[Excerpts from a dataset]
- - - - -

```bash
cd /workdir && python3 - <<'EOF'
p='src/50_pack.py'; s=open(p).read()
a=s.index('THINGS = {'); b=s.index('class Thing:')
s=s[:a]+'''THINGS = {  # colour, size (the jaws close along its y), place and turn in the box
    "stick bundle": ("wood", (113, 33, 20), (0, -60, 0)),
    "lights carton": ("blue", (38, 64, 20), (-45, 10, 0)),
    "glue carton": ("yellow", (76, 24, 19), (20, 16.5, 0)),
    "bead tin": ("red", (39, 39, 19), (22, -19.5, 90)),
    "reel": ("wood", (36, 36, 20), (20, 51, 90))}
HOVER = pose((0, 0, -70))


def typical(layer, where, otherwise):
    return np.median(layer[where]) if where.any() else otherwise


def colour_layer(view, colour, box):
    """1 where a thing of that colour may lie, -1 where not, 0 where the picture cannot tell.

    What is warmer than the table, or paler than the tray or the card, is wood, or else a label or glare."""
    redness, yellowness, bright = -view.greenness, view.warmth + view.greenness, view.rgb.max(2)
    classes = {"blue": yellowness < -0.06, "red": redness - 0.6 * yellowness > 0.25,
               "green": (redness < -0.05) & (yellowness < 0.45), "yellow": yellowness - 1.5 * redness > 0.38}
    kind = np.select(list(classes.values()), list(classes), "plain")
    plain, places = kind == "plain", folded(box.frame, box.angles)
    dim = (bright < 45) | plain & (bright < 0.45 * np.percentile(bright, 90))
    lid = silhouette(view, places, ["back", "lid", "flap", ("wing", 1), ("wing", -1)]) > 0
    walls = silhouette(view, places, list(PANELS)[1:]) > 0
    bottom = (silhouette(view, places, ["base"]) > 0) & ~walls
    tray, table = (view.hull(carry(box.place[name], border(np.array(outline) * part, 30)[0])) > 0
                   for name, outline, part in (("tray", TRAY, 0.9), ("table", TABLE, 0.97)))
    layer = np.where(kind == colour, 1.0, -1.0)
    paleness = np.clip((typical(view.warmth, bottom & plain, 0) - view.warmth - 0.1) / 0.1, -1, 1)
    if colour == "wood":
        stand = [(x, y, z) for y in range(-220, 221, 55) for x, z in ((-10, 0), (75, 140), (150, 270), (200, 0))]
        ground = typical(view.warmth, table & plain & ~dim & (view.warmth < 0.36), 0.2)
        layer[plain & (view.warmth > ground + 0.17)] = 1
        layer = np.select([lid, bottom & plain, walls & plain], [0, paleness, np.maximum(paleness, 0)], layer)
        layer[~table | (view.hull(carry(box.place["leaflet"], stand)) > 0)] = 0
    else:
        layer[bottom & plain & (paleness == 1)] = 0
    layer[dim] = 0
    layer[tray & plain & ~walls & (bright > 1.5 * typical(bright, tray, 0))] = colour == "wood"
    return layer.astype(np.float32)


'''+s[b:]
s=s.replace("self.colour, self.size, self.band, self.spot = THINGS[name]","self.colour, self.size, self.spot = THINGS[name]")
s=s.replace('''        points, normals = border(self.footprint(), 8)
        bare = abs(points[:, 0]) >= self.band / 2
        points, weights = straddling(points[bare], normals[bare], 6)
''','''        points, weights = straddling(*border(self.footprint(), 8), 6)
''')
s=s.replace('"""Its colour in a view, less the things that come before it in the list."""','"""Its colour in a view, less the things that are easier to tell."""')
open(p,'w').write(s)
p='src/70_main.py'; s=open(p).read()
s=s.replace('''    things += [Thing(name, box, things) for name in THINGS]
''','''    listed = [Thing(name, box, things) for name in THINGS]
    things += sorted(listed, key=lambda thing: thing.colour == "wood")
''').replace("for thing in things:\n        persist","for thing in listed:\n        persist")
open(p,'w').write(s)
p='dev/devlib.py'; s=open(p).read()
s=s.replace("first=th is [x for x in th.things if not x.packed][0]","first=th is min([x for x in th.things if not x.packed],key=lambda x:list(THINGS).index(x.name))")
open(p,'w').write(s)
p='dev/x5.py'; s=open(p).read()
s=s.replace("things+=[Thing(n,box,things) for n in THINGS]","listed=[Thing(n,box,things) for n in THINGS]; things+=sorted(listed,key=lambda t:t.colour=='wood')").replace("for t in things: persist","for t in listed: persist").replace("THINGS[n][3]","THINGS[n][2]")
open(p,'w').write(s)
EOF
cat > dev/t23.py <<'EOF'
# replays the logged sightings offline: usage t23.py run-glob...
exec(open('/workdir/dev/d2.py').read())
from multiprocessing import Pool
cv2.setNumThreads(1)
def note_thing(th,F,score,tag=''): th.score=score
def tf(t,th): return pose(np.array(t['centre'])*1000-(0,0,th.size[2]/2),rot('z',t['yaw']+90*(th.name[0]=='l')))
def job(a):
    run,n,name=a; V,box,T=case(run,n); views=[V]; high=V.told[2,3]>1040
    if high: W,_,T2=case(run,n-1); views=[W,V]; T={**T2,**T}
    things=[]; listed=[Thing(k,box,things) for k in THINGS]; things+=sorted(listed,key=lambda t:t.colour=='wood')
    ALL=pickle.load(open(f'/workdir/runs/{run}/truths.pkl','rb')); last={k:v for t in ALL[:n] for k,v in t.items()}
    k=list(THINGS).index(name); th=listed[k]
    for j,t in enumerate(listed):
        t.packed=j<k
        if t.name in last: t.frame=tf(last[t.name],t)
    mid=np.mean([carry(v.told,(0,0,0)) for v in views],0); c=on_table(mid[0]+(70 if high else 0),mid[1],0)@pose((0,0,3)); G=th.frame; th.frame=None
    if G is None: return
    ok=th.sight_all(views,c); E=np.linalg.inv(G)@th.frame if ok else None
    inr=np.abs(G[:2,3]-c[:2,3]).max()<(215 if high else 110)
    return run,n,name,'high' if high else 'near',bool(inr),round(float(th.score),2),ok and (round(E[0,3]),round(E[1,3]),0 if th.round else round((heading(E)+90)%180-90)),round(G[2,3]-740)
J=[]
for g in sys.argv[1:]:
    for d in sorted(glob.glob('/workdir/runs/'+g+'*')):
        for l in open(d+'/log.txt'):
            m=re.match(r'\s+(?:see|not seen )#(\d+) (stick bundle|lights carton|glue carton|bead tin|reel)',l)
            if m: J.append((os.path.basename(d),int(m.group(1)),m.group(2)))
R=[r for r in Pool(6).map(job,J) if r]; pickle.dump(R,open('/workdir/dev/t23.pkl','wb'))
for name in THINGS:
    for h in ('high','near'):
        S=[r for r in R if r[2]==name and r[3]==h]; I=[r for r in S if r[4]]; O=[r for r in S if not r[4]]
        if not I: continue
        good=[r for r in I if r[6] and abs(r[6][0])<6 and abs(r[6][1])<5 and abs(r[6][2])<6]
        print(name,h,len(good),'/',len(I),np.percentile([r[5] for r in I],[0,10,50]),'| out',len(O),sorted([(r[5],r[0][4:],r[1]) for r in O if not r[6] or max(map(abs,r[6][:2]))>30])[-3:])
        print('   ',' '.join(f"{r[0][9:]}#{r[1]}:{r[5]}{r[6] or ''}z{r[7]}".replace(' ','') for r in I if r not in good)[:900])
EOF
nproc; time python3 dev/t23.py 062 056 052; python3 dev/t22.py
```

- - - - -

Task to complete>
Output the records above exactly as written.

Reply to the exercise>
```bash
cd /workdir && python3 - <<'EOF'
p='src/50_pack.py'; s=open(p).read()
a=s.index('THINGS = {'); b=s.index('class Thing:')
s=s[:a]+'''THINGS = {  # colour, size (the jaws close along its y), place and turn in the box
    "stick bundle": ("wood", (113, 33, 20), (0, -60, 0)),
    "lights carton": ("blue", (38, 64, 20), (-45, 10, 0)),
    "glue carton": ("yellow", (76, 24, 19), (20, 16.5, 0)),
    "bead tin": ("red", (39, 39, 19), (22, -19.5, 90)),
    "reel": ("wood", (36, 36, 20), (20, 51, 90))}
HOVER = pose((0, 0, -70))


def typical(layer, where, otherwise):
    return np.median(layer[where]) if where.any() else otherwise


def colour_layer(view, colour, box):
    """1 where a thing of that colour may lie, -1 where not, 0 where the picture cannot tell.

    What is warmer than the table, or paler than the tray or the card, is wood, or else a label or glare."""
    redness, yellowness, bright = -view.greenness, view.warmth + view.greenness, view.rgb.max(2)
    classes = {"blue": yellowness < -0.06, "red": redness - 0.6 * yellowness > 0.25,
               "green": (redness < -0.05) & (yellowness < 0.45), "yellow": yellowness - 1.5 * redness > 0.38}
    kind = np.select(list(classes.values()), list(classes), "plain")
    plain, places = kind == "plain", folded(box.frame, box.angles)
    dim = (bright < 45) | plain & (bright < 0.45 * np.percentile(bright, 90))
    lid = silhouette(view, places, ["back", "lid", "flap", ("wing", 1), ("wing", -1)]) > 0
    walls = silhouette(view, places, list(PANELS)[1:]) > 0
    bottom = (silhouette(view, places, ["base"]) > 0) & ~walls
    tray, table = (view.hull(carry(box.place[name], border(np.array(outline) * part, 30)[0])) > 0
                   for name, outline, part in (("tray", TRAY, 0.9), ("table", TABLE, 0.97)))
    layer = np.where(kind == colour, 1.0, -1.0)
    paleness = np.clip((typical(view.warmth, bottom & plain, 0) - view.warmth - 0.1) / 0.1, -1, 1)
    if colour == "wood":
        stand = [(x, y, z) for y in range(-220, 221, 55) for x, z in ((-10, 0), (75, 140), (150, 270), (200, 0))]
        ground = typical(view.warmth, table & plain & ~dim & (view.warmth < 0.36), 0.2)
        layer[plain & (view.warmth > ground + 0.17)] = 1
        layer = np.select([lid, bottom & plain, walls & plain], [0, paleness, np.maximum(paleness, 0)], layer)
        layer[~table | (view.hull(carry(box.place["leaflet"], stand)) > 0)] = 0
    else:
        layer[bottom & plain & (paleness == 1)] = 0
    layer[dim] = 0
    layer[tray & plain & ~walls & (bright > 1.5 * typical(bright, tray, 0))] = colour == "wood"
    return layer.astype(np.float32)


'''+s[b:]
s=s.replace("self.colour, self.size, self.band, self.spot = THINGS[name]","self.colour, self.size, self.spot = THINGS[name]")
s=s.replace('''        points, normals = border(self.footprint(), 8)
        bare = abs(points[:, 0]) >= self.band / 2
        points, weights = straddling(points[bare], normals[bare], 6)
''','''        points, weights = straddling(*border(self.footprint(), 8), 6)
''')
s=s.replace('"""Its colour in a view, less the things that come before it in the list."""','"""Its colour in a view, less the things that are easier to tell."""')
open(p,'w').write(s)
p='src/70_main.py'; s=open(p).read()
s=s.replace('''    things += [Thing(name, box, things) for name in THINGS]
''','''    listed = [Thing(name, box, things) for name in THINGS]
    things += sorted(listed, key=lambda thing: thing.colour == "wood")
''').replace("for thing in things:\n        persist","for thing in listed:\n        persist")
open(p,'w').write(s)
p='dev/devlib.py'; s=open(p).read()
s=s.replace("first=th is [x for x in th.things if not x.packed][0]","first=th is min([x for x in th.things if not x.packed],key=lambda x:list(THINGS).index(x.name))")
open(p,'w').write(s)
p='dev/x5.py'; s=open(p).read()
s=s.replace("things+=[Thing(n,box,things) for n in THINGS]","listed=[Thing(n,box,things) for n in THINGS]; things+=sorted(listed,key=lambda t:t.colour=='wood')").replace("for t in things: persist","for t in listed: persist").replace("THINGS[n][3]","THINGS[n][2]")
open(p,'w').write(s)
EOF
cat > dev/t23.py <<'EOF'
# replays the logged sightings offline: usage t23.py run-glob...
exec(open('/workdir/dev/d2.py').read())
from multiprocessing import Pool
cv2.setNumThreads(1)
def note_thing(th,F,score,tag=''): th.score=score
def tf(t,th): return pose(np.array(t['centre'])*1000-(0,0,th.size[2]/2),rot('z',t['yaw']+90*(th.name[0]=='l')))
def job(a):
    run,n,name=a; V,box,T=case(run,n); views=[V]; high=V.told[2,3]>1040
    if high: W,_,T2=case(run,n-1); views=[W,V]; T={**T2,**T}
    things=[]; listed=[Thing(k,box,things) for k in THINGS]; things+=sorted(listed,key=lambda t:t.colour=='wood')
    ALL=pickle.load(open(f'/workdir/runs/{run}/truths.pkl','rb')); last={k:v for t in ALL[:n] for k,v in t.items()}
    k=list(THINGS).index(name); th=listed[k]
    for j,t in enumerate(listed):
        t.packed=j<k
        if t.name in last: t.frame=tf(last[t.name],t)
    mid=np.mean([carry(v.told,(0,0,0)) for v in views],0); c=on_table(mid[0]+(70 if high else 0),mid[1],0)@pose((0,0,3)); G=th.frame; th.frame=None
    if G is None: return
    ok=th.sight_all(views,c); E=np.linalg.inv(G)@th.frame if ok else None
    inr=np.abs(G[:2,3]-c[:2,3]).max()<(215 if high else 110)
    return run,n,name,'high' if high else 'near',bool(inr),round(float(th.score),2),ok and (round(E[0,3]),round(E[1,3]),0 if th.round else round((heading(E)+90)%180-90)),round(G[2,3]-740)
J=[]
for g in sys.argv[1:]:
    for d in sorted(glob.glob('/workdir/runs/'+g+'*')):
        for l in open(d+'/log.txt'):
            m=re.match(r'\s+(?:see|not seen )#(\d+) (stick bundle|lights carton|glue carton|bead tin|reel)',l)
            if m: J.append((os.path.basename(d),int(m.group(1)),m.group(2)))
R=[r for r in Pool(6).map(job,J) if r]; pickle.dump(R,open('/workdir/dev/t23.pkl','wb'))
for name in THINGS:
    for h in ('high','near'):
        S=[r for r in R if r[2]==name and r[3]==h]; I=[r for r in S if r[4]]; O=[r for r in S if not r[4]]
        if not I: continue
        good=[r for r in I if r[6] and abs(r[6][0])<6 and abs(r[6][1])<5 and abs(r[6][2])<6]
        print(name,h,len(good),'/',len(I),np.percentile([r[5] for r in I],[0,10,50]),'| out',len(O),sorted([(r[5],r[0][4:],r[1]) for r in O if not r[6] or max(map(abs,r[6][:2]))>30])[-3:])
        print('   ',' '.join(f"{r[0][9:]}#{r[1]}:{r[5]}{r[6] or ''}z{r[7]}".replace(' ','') for r in I if r not in good)[:900])
EOF
nproc; time python3 dev/t23.py 062 056 052; python3 dev/t22.py
```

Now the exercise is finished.